A Peña. J Pediatr Surg. 1989 Jun.

Abstract

This report describes the author's personal experience in the surgical treatment of 54 patients. The approach is called posterior sagittal ano recto vagino urethroplasty (PSARVUP). Forty patients underwent a primary procedure, and 14 a secondary operation. The anatomic variations found were multiple, integrating a wide spectrum of defects. The posterior sagittal approach proved to be a good initial approach, and permitted complete repair of the defect in 47 patients. Seven patients required a laparotomy in addition. The length of the common channel varied from 0.5 to 7 cm. Common channels longer than 3 cm usually required some technical alternative to replace the vagina. In at least 34 cases, the vagina was reconstructed primarily without any additional technical manoeuvres. Different degrees of vaginal and uterine septation were found in 25 of 50 cases. Hydrocolpos was an associated defect in 14 of 49 patients. Sixty-eight percent of the patients had an important associated urological defect. Twenty-six patients were clinically evaluated without medical management, twenty-one of whom had voluntary bowel movements by the age of 3 years, but most of them had minor episodes of soiling.

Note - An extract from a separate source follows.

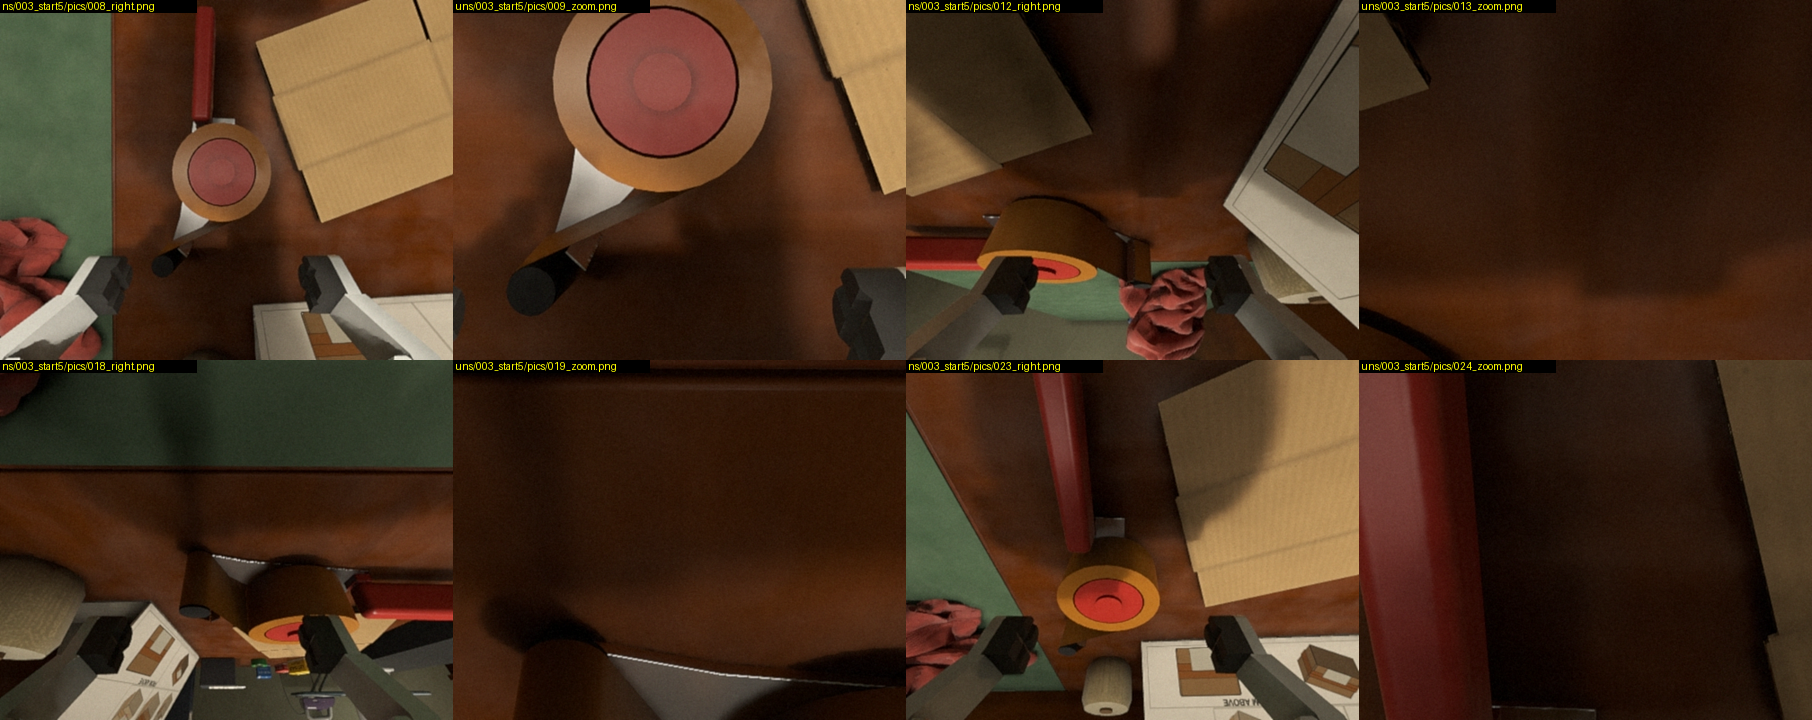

Nineteen patients had a normal sacrum, and five had urinary incontinence that was successfully managed by intermittent catheterization. Seven patients had a very abnormal sacrum, and five of them had urinary incontinence. Twenty patients underwent a late postoperative vaginoscopy, 14 of whom showed an adequate introitus and vagina, whereas five had different degrees of narrowing of the introitus. Six patients had a urethrovaginal fistula. One ureter was accidentally divided and one vagina had complete ischaemic necrosis.